April 19, 20223 yr comment_2872327 Aaaaaand ... Lost last weekend as father-in-law fell and broke his femur on Thursday morning, resulting in a hospital trip, compounded by a mishandling when they had to catheterize him, resulting in blood clots somewhere that make peeing much more of an adventure than it should be. He's still in the hospital. Hopefully will go home late today. Then ... I arrive on campus this morning about 0800 my time and there is much noise and chaos. Seems there was a (mistaken?) fire alarm and water got into all the Physics Department offices and labs. Damage is still being assessed, and they have all the windows and doors open to aid the drying-out process, so it is butt cold in there.

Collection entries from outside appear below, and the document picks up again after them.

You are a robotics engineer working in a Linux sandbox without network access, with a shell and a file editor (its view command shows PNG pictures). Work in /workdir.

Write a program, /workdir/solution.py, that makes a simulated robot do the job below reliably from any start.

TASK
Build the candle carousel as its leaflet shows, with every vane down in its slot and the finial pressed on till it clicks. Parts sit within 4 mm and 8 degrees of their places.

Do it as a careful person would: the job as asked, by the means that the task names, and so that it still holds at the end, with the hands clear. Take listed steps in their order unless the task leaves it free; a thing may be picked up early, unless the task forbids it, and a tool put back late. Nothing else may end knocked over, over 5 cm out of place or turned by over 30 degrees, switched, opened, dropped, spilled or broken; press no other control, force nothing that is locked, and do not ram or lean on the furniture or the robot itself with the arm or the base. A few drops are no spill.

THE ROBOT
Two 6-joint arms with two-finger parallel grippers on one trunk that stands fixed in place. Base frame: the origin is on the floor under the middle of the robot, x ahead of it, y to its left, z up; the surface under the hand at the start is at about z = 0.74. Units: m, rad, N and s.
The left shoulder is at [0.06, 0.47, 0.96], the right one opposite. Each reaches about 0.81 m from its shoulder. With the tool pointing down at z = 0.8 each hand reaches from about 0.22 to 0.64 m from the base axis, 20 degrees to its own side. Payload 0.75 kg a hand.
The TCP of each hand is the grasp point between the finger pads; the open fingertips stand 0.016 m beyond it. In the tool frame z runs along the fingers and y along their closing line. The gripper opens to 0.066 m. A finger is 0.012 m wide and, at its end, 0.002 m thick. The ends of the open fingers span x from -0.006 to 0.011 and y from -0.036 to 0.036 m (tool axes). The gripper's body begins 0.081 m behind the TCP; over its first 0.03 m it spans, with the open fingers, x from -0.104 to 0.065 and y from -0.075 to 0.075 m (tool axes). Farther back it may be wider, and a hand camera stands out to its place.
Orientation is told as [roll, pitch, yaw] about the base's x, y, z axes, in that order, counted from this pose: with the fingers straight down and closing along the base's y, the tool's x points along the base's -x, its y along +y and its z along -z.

I had office hours starting at 9, so I left a sign on my office door and set up in the library (where I've had half a dozen customers). I'll head down in half an hour or so and see what's happened to my stuff. I realized that there is a gaming application to all these experiences. I have come to the conclusion that the usual interpretation of buying multiple levels of Unluck is incorrect. Much of the time nothing happens, and it looks like free points. However, at intervals you have episodes where multiple independent misfortunes strike nearly simultaneously, so you must contend with a collection of bad stuff all at the same time. In my younger days my expression of this was the succinct "Badness comes in waves," because yes, it does. That this could be translated in a game mechanic is a novel thought, brought on by thinking about how I'm going to be kept out of gaming lunch this week.
April 19, 20223 yr comment_2872340 On 4/17/2022 at 7:24 PM, Cancer said: I am at my sister-in-law's place, and at best the cats regard me with suspicion. ...as do the rest of us. What?
April 19, 20223 yr comment_2872369 Obviously I have underestimated the perceptive capacities of cats.
April 22, 20223 yr comment_2872722 It's like there were omega minuses in copious amounts all the time.